Imagine the same pet EMR system. A user research conversation with a vet runs the risk of being limited to stuff you already know. The vet is talking to you because a market research company set them up, in exchange for a donation to a pet shelter. Such conversations default to the perfunctory. Your task is to establish that you have done your homework. That you are a serious person. That you grok a day in the life of the small clinic or the chain vet. And at some point, if one is hawk-eyed about possibilities of a genuine connection, you could be saying:

“But tell me more about how pet owners don’t stick to visit schedules?”

“Yes, sadly many of them do not understand that if they visit regularly there are a lot of issues we can catch early and actually extend the pet’s life.”

There, you have a specific tangible that could lead to real value (namely, additional months and years with someone you love).

The goal is to let you and your interlocutor arrive at these epiphanies.

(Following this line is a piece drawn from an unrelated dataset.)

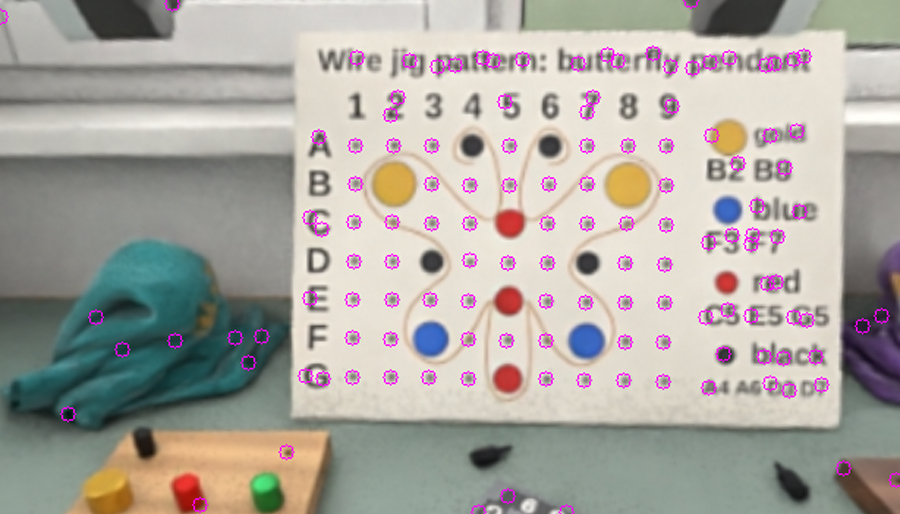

When you speak to the next interviewee, the instinct is to validate the insight. There is an obvious case for seeking the warm glow of being proven right, but that should not be the only consideration driving the next interview. Instead, think of other genres of hurt. In fact, the product researcher needs to create a whole lexicon of pain.

Think of (at a minimum):

Helplessness. “I have no idea how much a procedure could cost.”

Panic. “My dog has been so quiet, it’s not like her at all.”

Sadness. “The vet we have had for all of my dog’s six years is moving.”

Rage. “I am sure I have been ripped off by this chain clinic.”

Irritation. “I was just filing a pet claim insurance, and the amount of item-by-item invoice reading I have had to do is not funny.”

The broader goal, just like in psychoanalysis, is to understand patterns of unconscious behaviour. It is possible to belabour and over dramatise the analogue of course. I would not go as far as to say “patterns of destructive behaviour” applies to product discovery. But the goal should be to understand how suboptimal things are, and if they really need to be. Maybe the workarounds the user has built around the current suboptimal thing make life more than tolerable. But there will be pockets, perhaps adjacencies, where dramatic improvements are possible. It isn’t the three-coffee-morning habit you are trying to fix, but the unwinding ritual after work that involves wine.

Like with all social interactions, the combined might of the heart and the mind must be summoned to rescue the conversation out of small talk land. Friction, change in tone, signs of life — that is what a good user interview is made of.